The statistical evidence is compelling. In 2004, in an election decided nationally by one closely contested state (Ohio) and less than 1% of the electorate, almost half the counties in the country recorded landslide victories locally for either one candidate or the other, nearly double the percentage recorded in 1976.
Here are a few samplings from Mr. Bishop’s introduction:
Freed from want and worry, people were reordering their lives around their values, their tastes, and their beliefs. They were clustering in communities of like-mindedness, and not just geographically. Churches grew more politically homogeneous during this time, and so did civic clubs, volunteer organizations, and, dramatically, political parties.
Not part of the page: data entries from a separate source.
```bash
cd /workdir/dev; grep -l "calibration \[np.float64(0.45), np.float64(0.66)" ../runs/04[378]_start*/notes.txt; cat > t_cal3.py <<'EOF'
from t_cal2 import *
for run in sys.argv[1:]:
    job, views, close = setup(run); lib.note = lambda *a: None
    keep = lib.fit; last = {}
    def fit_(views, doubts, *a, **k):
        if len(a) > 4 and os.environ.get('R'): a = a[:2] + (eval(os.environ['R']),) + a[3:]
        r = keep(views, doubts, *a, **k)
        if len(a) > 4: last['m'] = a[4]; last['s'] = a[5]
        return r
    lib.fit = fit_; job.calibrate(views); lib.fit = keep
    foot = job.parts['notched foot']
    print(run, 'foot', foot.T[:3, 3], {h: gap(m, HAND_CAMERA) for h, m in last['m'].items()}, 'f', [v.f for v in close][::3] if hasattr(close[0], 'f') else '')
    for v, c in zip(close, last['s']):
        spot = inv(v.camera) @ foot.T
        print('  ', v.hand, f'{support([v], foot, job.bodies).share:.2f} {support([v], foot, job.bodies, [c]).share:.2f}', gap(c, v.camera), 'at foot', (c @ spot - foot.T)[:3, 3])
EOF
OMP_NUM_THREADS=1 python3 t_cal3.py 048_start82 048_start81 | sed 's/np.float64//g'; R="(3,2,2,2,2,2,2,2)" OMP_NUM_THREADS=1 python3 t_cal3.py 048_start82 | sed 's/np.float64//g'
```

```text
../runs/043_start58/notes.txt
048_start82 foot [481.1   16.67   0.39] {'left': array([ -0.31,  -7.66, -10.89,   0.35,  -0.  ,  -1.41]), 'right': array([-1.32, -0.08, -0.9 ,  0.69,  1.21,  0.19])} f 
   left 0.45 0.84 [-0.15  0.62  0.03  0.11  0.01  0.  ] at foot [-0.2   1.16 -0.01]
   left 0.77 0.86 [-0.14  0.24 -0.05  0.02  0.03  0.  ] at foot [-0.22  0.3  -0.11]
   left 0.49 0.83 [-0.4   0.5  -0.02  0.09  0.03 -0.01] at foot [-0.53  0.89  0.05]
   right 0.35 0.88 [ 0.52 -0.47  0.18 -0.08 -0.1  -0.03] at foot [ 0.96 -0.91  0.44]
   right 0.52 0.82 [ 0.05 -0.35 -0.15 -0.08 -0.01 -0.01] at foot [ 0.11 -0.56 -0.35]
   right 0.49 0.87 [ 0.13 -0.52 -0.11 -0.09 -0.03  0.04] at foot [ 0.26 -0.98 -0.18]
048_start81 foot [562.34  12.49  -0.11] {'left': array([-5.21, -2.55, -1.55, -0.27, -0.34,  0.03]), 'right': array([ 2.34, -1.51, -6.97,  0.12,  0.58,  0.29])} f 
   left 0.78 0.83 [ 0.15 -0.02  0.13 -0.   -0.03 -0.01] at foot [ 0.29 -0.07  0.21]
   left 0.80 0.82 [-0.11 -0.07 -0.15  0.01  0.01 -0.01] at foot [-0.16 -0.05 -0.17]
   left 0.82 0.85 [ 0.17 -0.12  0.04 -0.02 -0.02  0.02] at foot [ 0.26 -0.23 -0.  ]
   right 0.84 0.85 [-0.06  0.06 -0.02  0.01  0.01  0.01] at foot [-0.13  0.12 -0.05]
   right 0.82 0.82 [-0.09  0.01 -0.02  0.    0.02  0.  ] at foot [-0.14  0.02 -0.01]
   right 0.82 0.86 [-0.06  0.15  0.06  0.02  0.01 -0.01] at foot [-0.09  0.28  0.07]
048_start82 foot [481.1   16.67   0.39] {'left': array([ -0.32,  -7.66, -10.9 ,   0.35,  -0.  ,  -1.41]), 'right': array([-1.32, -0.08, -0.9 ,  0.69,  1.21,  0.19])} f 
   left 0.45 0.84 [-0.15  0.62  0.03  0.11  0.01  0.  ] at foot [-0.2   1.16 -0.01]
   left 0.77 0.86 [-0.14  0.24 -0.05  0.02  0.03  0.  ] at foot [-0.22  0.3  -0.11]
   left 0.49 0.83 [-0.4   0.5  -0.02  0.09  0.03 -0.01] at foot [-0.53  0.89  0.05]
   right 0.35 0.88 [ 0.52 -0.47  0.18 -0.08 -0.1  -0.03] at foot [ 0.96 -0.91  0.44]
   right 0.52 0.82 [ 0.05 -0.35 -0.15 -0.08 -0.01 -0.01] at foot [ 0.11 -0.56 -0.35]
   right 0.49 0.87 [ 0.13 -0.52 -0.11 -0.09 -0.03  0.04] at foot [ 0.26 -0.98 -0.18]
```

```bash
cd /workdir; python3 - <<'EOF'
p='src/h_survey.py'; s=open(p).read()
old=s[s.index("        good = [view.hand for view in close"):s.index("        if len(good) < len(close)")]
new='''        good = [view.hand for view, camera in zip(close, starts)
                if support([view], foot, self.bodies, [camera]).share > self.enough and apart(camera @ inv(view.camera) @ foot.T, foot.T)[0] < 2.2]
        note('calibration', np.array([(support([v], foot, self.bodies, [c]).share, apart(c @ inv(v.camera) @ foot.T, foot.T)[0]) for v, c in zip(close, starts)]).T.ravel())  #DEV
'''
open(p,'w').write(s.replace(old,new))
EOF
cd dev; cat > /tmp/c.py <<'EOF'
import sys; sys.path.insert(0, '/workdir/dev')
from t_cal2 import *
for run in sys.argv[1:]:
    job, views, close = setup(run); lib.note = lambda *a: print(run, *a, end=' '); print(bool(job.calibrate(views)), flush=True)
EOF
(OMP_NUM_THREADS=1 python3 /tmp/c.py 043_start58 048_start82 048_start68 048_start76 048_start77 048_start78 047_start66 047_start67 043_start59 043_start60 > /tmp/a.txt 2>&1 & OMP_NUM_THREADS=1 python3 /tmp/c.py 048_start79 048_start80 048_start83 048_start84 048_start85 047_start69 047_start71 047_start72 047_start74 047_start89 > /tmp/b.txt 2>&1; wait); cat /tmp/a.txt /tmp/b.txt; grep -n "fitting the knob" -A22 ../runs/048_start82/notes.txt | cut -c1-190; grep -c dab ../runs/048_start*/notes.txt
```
People weren’t simply moving. The whole society was changing…
Marketing analyst J. Walker Smith described the same phenomenon as extreme and widespread “self-invention,” a desire to shape and control our identities and surroundings. Technology, migration, and material abundance all allow people to “wrap themselves into cocoons entirely of their own making,” Smith wrote. People are unwilling to live with trade-offs, he said…
As people seek out the social settings they prefer — as they choose the group that makes them feel the most comfortable — the nation grows more politically segregated — and the benefit that ought to come with having a variety of opinions is lost to the righteousness that is the special entitlement of homogeneous groups. We all live with the results: balkanized communities whose inhabitants find other Americans to be culturally incomprehensible; a growing intolerance for political differences that has made national consensus impossible; and politics so polarized that Congress is stymied and elections are no longer just contests over policies, but bitter choices between ways of life.
Is it ever possible for there to be too much agreement? The mishna teaches that if the entire Sanhedrin votes to convict the defendant in a capital case without a single dissention, the death penalty cannot be given. No matter how overwhelming the evidence, the sages did not trust their own objectivity if none of their members could find even one mitigating factor. Brothers cannot testify together in beis din because they share a common perspective that calls into question their collective objectivity.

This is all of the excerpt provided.